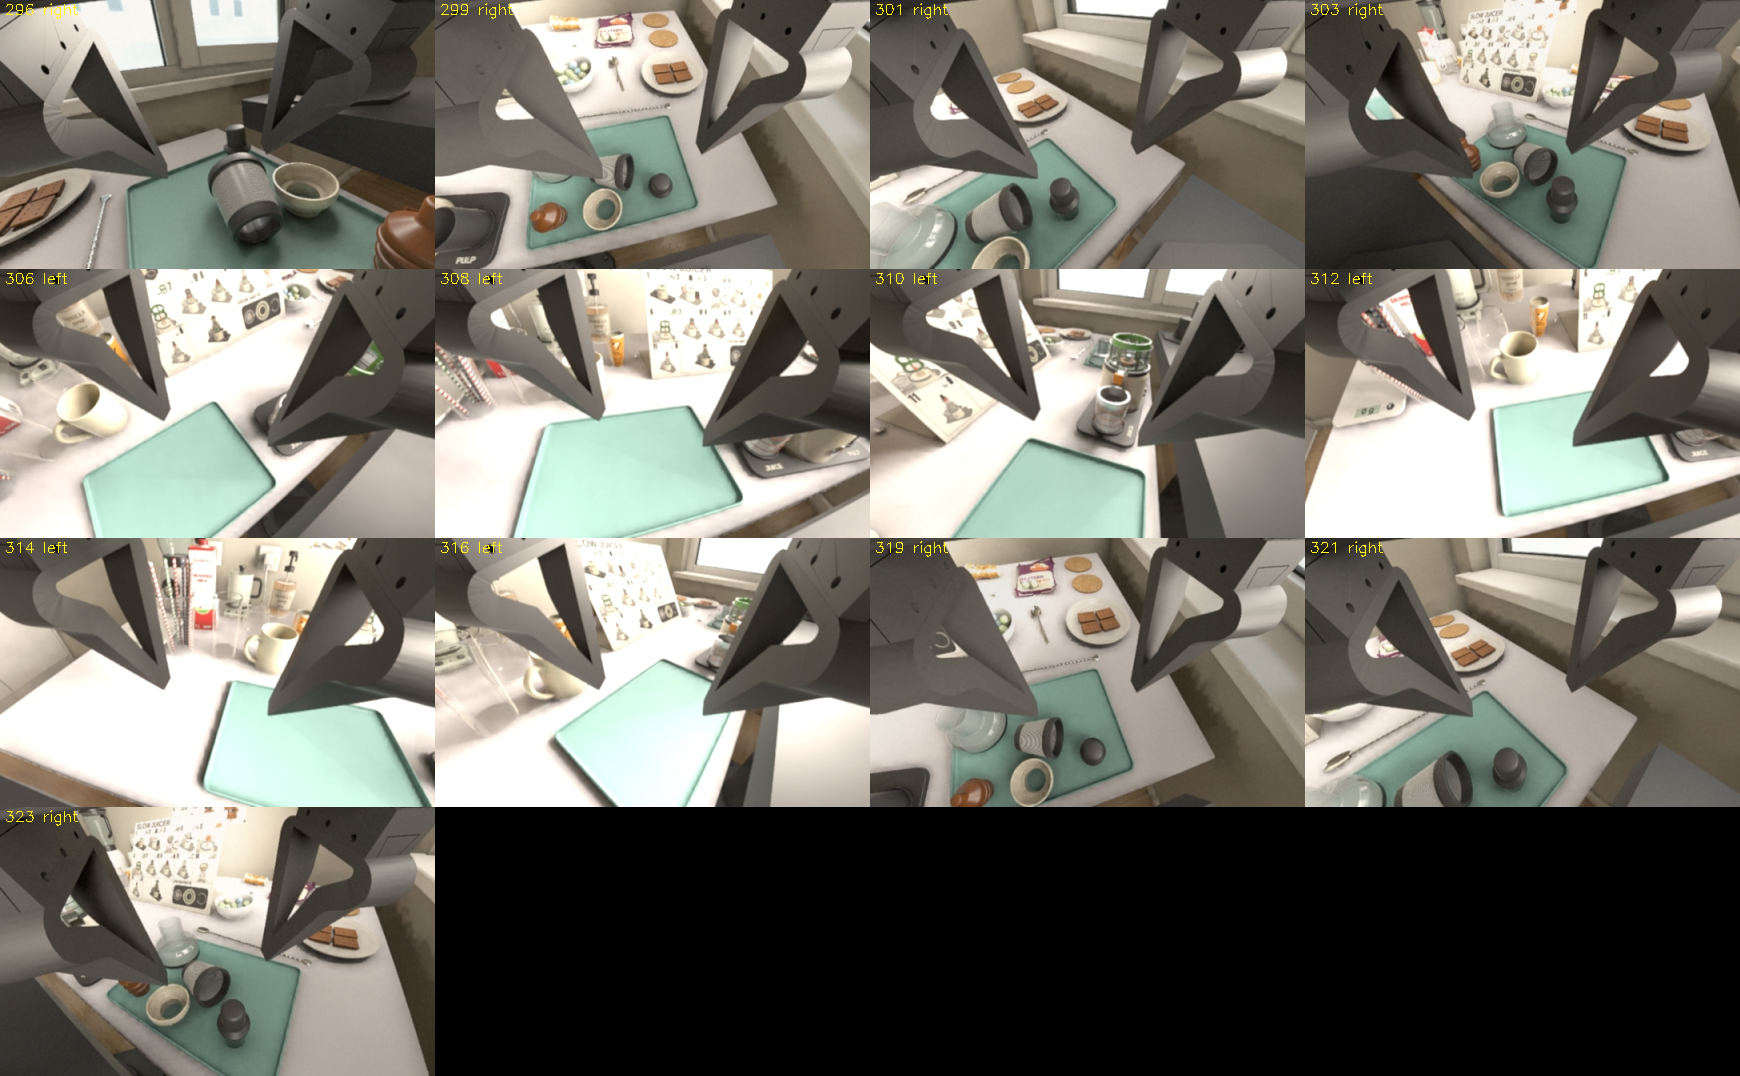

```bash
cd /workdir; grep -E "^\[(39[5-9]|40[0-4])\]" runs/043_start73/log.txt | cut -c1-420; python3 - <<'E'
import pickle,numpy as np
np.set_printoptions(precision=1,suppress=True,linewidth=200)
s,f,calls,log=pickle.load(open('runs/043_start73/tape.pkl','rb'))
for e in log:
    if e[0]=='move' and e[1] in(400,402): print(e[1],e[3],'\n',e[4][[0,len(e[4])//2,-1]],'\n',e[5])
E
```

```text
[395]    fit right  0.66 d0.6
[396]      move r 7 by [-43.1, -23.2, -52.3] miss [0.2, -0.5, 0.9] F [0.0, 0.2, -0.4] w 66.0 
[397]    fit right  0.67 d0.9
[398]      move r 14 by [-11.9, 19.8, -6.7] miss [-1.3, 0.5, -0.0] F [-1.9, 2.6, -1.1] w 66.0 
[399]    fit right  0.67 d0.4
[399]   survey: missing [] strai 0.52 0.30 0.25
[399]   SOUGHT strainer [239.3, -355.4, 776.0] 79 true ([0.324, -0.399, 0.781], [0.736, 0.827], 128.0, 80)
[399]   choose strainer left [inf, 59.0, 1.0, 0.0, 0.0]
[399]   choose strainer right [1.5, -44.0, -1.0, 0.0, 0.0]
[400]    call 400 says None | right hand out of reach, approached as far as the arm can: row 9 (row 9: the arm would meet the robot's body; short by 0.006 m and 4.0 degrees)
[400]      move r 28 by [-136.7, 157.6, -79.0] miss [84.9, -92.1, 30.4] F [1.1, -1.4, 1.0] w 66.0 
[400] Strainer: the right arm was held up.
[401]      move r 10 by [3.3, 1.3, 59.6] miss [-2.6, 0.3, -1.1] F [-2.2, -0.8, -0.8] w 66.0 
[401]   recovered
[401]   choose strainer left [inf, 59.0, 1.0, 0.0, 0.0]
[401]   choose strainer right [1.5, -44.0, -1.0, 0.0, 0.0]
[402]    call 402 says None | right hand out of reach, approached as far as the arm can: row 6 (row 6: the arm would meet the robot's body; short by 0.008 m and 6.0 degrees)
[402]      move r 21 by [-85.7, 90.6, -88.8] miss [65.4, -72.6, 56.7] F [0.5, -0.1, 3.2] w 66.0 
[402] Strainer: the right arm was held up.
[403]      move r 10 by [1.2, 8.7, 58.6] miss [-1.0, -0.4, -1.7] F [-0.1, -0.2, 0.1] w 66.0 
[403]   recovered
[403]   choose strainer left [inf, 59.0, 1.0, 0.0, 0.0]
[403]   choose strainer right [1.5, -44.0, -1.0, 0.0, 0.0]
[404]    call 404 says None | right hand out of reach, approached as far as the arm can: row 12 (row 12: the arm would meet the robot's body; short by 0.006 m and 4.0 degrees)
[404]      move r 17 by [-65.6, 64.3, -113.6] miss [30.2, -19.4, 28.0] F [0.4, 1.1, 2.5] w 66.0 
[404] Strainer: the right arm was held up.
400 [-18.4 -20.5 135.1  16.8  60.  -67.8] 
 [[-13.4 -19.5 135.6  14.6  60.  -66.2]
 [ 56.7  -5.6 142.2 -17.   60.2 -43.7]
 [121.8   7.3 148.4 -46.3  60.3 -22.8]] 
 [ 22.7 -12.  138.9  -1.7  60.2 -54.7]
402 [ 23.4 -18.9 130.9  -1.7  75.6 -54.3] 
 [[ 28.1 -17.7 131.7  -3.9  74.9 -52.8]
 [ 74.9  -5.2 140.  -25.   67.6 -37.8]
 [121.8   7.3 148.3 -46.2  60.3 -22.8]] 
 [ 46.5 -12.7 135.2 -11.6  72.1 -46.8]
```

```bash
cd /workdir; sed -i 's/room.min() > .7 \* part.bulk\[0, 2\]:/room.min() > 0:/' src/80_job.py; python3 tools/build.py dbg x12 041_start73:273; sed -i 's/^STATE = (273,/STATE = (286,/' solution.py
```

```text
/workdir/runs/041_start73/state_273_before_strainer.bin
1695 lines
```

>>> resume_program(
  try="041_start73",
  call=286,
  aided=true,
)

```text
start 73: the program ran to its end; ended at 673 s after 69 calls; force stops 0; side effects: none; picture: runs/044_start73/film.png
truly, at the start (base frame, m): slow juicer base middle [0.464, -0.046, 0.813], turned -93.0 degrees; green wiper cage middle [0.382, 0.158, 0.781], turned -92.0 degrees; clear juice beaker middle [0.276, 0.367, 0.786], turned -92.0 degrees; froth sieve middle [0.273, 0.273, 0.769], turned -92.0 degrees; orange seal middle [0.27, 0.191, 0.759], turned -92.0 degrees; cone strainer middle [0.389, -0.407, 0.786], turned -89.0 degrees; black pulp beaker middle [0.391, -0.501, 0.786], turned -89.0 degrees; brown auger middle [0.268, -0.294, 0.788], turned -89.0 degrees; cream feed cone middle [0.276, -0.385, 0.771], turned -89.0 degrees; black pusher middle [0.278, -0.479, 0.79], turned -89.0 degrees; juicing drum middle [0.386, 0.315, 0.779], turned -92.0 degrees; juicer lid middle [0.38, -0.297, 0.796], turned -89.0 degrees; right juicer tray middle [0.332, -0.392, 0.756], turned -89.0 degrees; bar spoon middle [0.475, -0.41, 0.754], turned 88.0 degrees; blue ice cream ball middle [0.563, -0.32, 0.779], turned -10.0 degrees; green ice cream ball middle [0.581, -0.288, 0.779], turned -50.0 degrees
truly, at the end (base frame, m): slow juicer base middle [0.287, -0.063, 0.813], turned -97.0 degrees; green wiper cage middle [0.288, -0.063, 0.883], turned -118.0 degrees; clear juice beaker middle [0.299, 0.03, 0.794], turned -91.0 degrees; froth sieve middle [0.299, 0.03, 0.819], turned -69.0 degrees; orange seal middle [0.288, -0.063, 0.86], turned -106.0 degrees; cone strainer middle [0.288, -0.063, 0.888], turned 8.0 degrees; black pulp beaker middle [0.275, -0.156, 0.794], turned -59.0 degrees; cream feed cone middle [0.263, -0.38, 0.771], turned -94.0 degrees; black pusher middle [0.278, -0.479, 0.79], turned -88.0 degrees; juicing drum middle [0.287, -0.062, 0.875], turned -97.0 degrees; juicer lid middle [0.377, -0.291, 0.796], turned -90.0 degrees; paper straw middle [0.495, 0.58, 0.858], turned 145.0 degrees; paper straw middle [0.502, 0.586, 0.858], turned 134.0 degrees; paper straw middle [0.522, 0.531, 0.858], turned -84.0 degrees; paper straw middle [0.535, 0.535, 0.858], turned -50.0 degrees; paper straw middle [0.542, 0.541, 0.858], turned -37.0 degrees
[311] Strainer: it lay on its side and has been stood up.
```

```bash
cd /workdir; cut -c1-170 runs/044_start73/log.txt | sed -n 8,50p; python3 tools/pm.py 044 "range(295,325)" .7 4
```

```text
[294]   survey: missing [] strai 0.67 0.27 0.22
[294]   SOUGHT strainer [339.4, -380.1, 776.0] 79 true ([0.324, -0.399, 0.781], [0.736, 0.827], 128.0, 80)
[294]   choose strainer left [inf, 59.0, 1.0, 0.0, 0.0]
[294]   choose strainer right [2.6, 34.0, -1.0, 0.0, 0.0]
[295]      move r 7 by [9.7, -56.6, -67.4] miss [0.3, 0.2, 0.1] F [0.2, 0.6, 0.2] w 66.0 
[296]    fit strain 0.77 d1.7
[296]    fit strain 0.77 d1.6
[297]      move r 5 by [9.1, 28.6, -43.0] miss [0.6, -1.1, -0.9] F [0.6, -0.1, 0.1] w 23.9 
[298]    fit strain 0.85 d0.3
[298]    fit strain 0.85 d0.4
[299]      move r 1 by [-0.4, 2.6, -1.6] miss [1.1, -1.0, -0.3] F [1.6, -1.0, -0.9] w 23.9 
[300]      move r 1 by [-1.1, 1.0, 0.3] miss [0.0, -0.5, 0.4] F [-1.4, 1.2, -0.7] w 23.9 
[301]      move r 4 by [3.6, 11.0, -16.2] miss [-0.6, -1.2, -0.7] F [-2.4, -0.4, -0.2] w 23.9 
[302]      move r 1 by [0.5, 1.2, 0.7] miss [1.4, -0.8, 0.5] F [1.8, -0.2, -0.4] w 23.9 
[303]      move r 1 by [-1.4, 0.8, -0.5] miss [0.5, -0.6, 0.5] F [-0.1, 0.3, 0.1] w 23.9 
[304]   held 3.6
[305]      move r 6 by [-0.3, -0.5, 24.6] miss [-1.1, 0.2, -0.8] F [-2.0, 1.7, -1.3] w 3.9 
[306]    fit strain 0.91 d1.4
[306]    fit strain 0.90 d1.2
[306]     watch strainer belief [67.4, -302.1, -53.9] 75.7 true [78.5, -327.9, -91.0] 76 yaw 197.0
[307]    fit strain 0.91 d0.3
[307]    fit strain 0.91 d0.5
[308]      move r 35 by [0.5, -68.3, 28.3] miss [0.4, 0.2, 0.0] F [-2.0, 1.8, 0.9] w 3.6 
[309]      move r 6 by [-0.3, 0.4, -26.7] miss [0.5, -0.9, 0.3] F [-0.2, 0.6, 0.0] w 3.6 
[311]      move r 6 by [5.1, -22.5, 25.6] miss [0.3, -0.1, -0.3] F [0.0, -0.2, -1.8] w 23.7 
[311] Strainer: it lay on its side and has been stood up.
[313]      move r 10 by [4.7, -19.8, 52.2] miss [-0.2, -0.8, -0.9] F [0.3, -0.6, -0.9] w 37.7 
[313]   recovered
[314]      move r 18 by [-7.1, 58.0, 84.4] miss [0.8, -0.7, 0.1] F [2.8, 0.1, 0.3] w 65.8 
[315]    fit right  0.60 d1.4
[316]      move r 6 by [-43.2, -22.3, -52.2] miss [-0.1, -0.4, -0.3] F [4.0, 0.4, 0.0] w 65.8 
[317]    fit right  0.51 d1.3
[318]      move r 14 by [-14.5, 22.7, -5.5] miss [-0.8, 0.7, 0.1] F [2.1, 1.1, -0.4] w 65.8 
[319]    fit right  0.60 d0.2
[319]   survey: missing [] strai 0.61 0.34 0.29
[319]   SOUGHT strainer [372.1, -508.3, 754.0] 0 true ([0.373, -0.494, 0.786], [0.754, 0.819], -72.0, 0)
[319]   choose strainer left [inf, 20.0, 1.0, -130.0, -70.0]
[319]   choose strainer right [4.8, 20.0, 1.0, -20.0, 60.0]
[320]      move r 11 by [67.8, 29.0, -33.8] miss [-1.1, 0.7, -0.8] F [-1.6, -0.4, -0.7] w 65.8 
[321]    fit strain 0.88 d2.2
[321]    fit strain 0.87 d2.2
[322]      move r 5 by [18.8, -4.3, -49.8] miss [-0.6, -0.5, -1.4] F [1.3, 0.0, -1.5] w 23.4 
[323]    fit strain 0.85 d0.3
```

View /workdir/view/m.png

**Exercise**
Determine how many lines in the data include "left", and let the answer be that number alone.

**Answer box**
5